Ukraine: pourquoi le chef de la diplomatie russe accuse Macron de censurer une journaliste française

Lors de sa nouvelle allocution à propos de l'invasion russe en Ukraine mercredi soir, Emmanuel Macron a dénoncé une guerre "nourrie d'une lecture révisionniste de l'Histoire de l'Europe". "La Russie n'est pas agressée, elle est l'agresseur", a déclaré le chef de l'État.
Des propos qui ont rapidement fait réagir Moscou, par le biais du ministre des Affaires étrangères Sergueï Lavrov, qui a notamment accusé le président français de censurer une journaliste, sur la question des tirs de l'armée ukrainienne sur la population civile dans le Donbass, en pleine invasion russe en Ukraine.
"Le président Macron s'est exprimé et il a dit qu'il ne fallait pas accuser Zelensky (le président ukrainien, ndlr) mais une journaliste française lui a répondu. Elle, qui s'est rendue au Donbass, a publié ses observations des pilonnages des écoles, de meurtres de deux femmes qui travaillaient dans ces écoles et a appelé les Occidentaux à regarder la vérité en face. Elle n'a pas eu le droit de faire sa publication", a-t-il ainsi estimé à l'occasion d'une conférence de presse.
Dans le Donbass, une guerre qui dure depuis 8 ans
Cette sortie du chef de la diplomatie russe fait référence à l'intervention, sur la chaîne CNews, d'Anne-Laure Bonnel, qui couvre le conflit dans le Donbass, en cours depuis 2014. Cette dernière explique que dans cette région, "les bombardements sont Ukrainiens", et visent notamment les civils.
Patrick Sauce, éditorialiste spécialiste de la politique internationale chez BFMTV explique qu'"on a oublié que la guerre dure depuis 2014 et dans une guerre, il faut être deux". "Dans le Donbass, la population se retrouve en étau entre les tirs des séparatistes pro-russes et les tirs de l'armée ukrainienne. Donc, c'est un fait, les Ukrainiens tirent depuis huit ans sur des civils", rappelle-t-il.
Le correspondant du Monde en Russie, Benoît Vitkine, a lui-même réagi sur Twitter après la diffusion de cette séquence. "Cette guerre a été fomentée sciemment par la Russie, sur la base d'inquiétudes réelles des populations du Donbass après Maïdan. Les premières armes (= la guerre) sont apparues dans les mains d’agents russes en avril 2014. L’armée russe est intervenue directement en soutien des séparatistes à l’été 2014 et à l’hiver 2015", rappelle-t-il.
"Depuis, il y a des bombardements des deux côtés.
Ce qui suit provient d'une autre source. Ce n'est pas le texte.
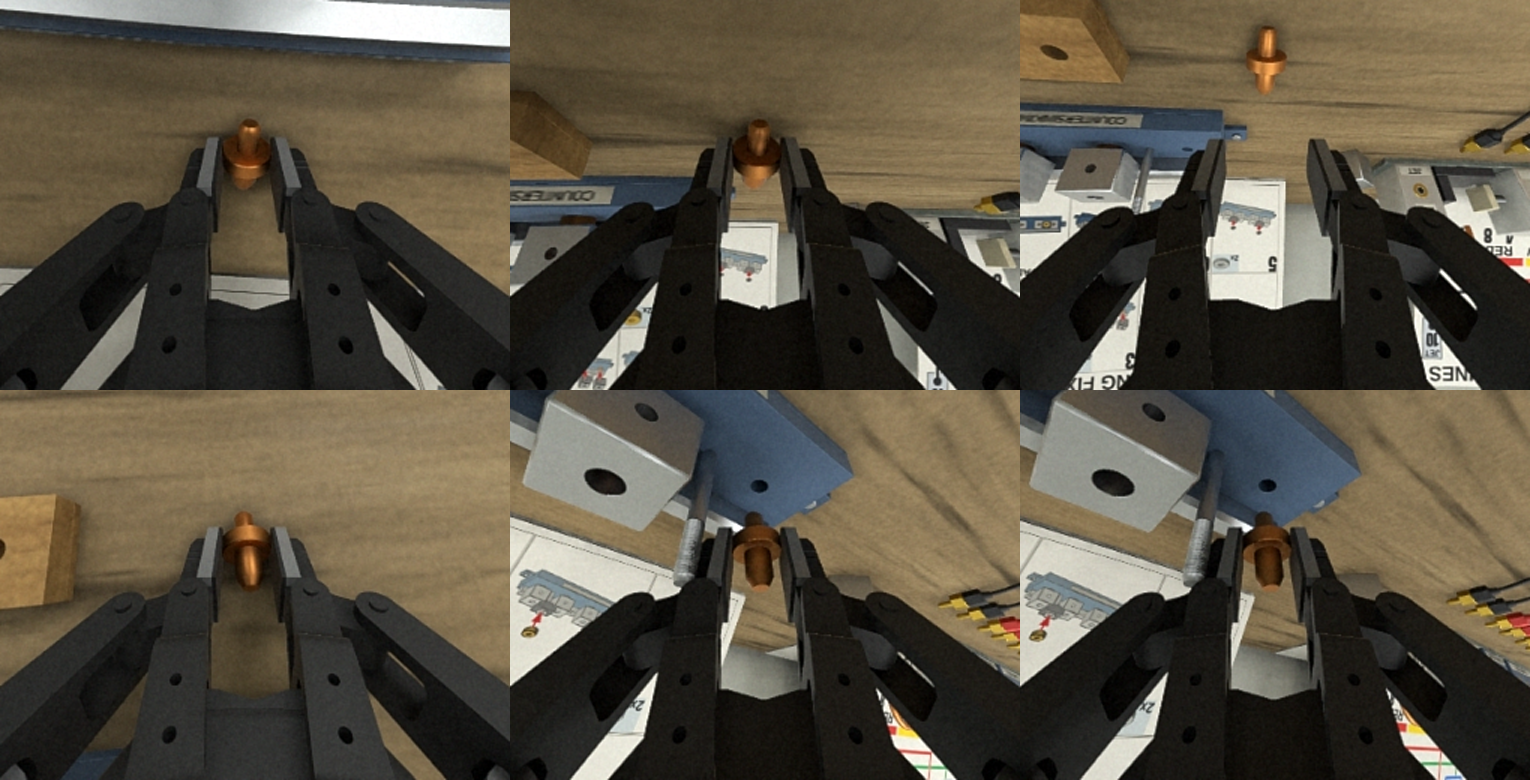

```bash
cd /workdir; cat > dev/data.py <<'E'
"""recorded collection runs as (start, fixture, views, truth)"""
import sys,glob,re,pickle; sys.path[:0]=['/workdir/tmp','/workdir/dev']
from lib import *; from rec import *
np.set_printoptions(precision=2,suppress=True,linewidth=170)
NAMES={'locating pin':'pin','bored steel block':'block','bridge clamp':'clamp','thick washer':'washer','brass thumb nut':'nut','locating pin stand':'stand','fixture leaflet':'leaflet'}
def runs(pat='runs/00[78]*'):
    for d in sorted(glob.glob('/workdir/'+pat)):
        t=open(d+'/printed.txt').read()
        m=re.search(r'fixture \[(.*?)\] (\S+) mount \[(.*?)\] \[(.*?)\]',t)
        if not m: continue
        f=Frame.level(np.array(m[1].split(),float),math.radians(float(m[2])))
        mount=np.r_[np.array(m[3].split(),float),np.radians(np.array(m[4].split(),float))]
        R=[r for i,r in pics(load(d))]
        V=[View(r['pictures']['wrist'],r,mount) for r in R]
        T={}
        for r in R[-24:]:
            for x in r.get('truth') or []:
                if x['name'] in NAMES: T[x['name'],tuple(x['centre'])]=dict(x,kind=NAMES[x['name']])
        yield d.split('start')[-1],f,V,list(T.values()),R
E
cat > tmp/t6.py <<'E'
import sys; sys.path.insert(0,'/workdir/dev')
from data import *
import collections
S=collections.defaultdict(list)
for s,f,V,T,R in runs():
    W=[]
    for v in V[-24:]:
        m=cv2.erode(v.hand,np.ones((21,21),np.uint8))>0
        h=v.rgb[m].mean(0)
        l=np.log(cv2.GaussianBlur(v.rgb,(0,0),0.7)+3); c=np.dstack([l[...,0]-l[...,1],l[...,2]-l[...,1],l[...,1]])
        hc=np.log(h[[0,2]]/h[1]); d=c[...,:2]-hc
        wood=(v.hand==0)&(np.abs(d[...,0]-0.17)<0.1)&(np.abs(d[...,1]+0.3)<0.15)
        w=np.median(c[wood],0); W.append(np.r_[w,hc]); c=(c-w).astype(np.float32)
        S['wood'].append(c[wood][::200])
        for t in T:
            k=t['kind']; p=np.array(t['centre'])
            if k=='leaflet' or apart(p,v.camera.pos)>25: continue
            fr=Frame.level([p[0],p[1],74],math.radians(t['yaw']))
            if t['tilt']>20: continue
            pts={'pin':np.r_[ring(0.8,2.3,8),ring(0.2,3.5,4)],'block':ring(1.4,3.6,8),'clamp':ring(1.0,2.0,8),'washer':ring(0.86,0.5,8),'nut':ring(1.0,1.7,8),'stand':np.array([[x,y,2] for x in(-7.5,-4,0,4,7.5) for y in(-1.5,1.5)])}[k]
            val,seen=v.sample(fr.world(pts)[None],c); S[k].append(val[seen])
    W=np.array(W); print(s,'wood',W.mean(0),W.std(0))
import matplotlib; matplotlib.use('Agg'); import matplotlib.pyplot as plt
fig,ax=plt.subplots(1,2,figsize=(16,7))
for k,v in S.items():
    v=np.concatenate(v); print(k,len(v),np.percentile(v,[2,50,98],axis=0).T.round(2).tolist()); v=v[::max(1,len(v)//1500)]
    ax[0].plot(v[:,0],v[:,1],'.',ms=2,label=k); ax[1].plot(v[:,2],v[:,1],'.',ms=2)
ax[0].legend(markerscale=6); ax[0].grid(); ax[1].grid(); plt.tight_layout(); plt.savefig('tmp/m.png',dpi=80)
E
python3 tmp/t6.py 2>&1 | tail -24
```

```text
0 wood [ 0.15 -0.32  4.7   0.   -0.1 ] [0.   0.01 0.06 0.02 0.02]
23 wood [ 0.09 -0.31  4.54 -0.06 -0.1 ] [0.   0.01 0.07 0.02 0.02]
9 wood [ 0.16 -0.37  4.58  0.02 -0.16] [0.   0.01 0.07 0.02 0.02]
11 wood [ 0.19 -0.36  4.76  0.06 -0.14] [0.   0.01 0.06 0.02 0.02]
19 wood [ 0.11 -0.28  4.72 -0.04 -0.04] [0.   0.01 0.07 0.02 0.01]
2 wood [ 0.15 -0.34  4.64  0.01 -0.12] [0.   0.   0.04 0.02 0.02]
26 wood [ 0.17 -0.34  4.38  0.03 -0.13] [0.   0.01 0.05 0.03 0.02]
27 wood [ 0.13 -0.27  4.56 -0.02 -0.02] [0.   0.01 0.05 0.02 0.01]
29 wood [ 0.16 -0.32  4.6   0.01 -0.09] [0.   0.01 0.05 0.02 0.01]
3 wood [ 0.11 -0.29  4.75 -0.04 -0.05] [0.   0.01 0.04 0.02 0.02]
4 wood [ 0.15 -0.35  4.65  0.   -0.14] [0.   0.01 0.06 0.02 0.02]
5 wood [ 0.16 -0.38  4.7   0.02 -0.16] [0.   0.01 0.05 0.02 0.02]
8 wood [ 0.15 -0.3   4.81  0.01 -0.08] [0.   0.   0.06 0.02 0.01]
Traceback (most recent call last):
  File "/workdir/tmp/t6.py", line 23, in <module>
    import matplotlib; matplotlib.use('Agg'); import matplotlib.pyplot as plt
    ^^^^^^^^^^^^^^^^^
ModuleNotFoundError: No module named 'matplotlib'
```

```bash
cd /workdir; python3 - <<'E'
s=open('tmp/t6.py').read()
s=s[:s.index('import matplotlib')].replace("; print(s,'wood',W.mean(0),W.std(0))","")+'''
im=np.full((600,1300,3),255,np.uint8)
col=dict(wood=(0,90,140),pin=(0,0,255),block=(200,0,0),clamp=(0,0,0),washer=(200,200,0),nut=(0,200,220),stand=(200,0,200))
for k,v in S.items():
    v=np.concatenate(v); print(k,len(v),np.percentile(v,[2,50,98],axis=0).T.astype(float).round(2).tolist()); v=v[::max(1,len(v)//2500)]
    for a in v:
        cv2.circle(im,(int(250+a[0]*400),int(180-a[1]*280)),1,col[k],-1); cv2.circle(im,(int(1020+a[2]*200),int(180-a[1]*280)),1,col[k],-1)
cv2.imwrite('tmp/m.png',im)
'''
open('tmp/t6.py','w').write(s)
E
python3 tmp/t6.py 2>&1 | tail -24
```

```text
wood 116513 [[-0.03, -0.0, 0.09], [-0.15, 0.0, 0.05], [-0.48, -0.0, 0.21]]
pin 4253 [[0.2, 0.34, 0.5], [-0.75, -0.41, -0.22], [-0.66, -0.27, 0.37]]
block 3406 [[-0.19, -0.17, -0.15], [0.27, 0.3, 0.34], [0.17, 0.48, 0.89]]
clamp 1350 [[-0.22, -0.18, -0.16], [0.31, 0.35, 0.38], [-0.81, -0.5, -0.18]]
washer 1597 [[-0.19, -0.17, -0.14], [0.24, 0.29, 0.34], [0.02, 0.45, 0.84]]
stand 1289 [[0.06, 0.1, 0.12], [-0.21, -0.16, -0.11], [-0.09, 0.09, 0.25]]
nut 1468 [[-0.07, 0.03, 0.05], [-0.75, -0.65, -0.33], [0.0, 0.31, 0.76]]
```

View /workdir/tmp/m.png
Les civils souffrent et meurent des deux côtés. Probablement un peu plus coté séparatiste, plus urbanisé. On en parle moins en ce moment parce qu’une guerre d'une toute autre ampleur a été déclenchée, le focus a changé", a-t-il écrit.
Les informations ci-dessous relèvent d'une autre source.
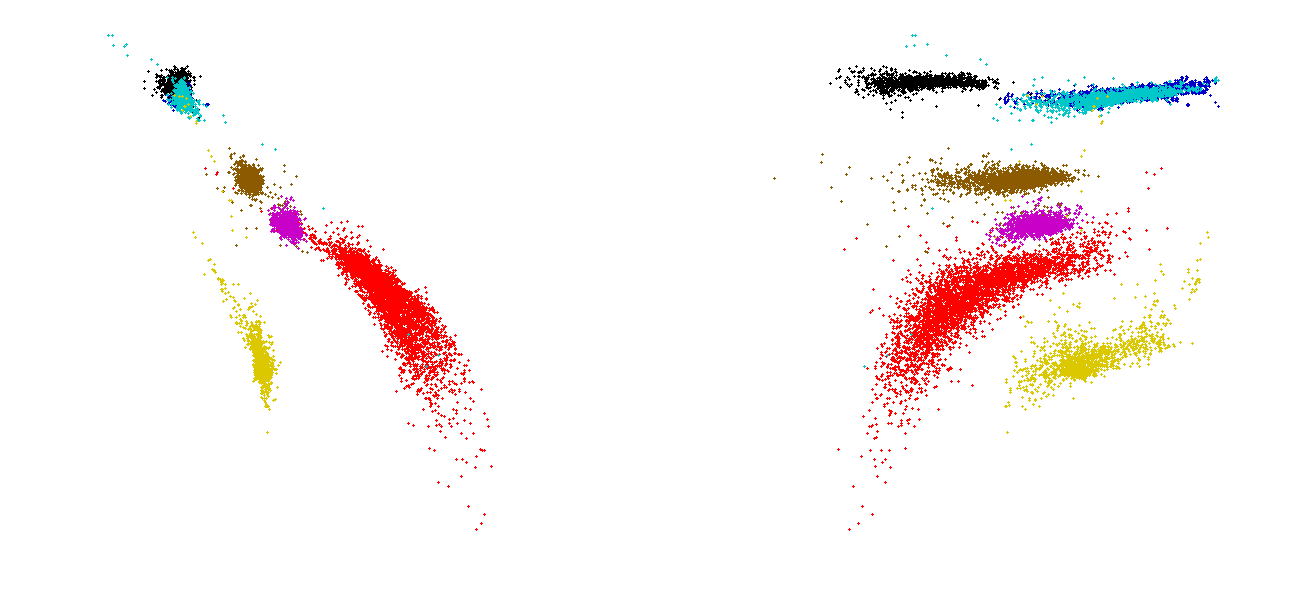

Pour Benoît Vitkine, il n'y a donc pas de raison de douter de la parole d'Anne-Laure Bonnel, qui parle de tirs et bombardements ukrainiens sur des civils, dans le Donbass.
Une vision pro-séparatiste
Toutefois, Benoït Vitkine et Patrick Sauce regrettent la vision de la reporter, qui "a été instrumentalisée", notamment sur des sites complotistes, jusqu'à faire réagir le Kremlin.
"Cette vision est totalement déformée parce qu'elle (la reporter) est amenée sur les zones par les responsables des anciennes Républiques, qui sont aujourd'hui des territoires séparatistes", analyse Patrick Sauce.
Selon le correspondant du Monde, D'après lui, le premier film de la reporter sur cette guerre, qui date de 2017, était "sans doute sincère mais dramatiquement naïf".
"Elle était trimballée dans les territoires séparatistes par… des responsables de ces mêmes territoires. C'est eux que l’on entendait, dans le film, poser des questions aux témoins, pas la journaliste", explique-t-il. Dans ce film, les témoins racontaient "d'horribles exactions de l’armée ukrainienne: femme enceinte décapitée, retraités aux oreilles coupées, exécutions de masse… Des choses fausses, qui ont été démontées à maintes reprises, des fables concoctées par la TV russe et que les guides d’Anne-Laure Bonnel lui mettaient magiquement sous le nez".
Patrick Sauce, qui a couvert la guerre dans le Donbass et est allé dans ces territoires, résume: "Il y a évidemment des choses que vous pouvez faire uniquement guidés par ces gens-là mais derrière, il y a la lucidité qu'on nous demande pour ne pas déformer".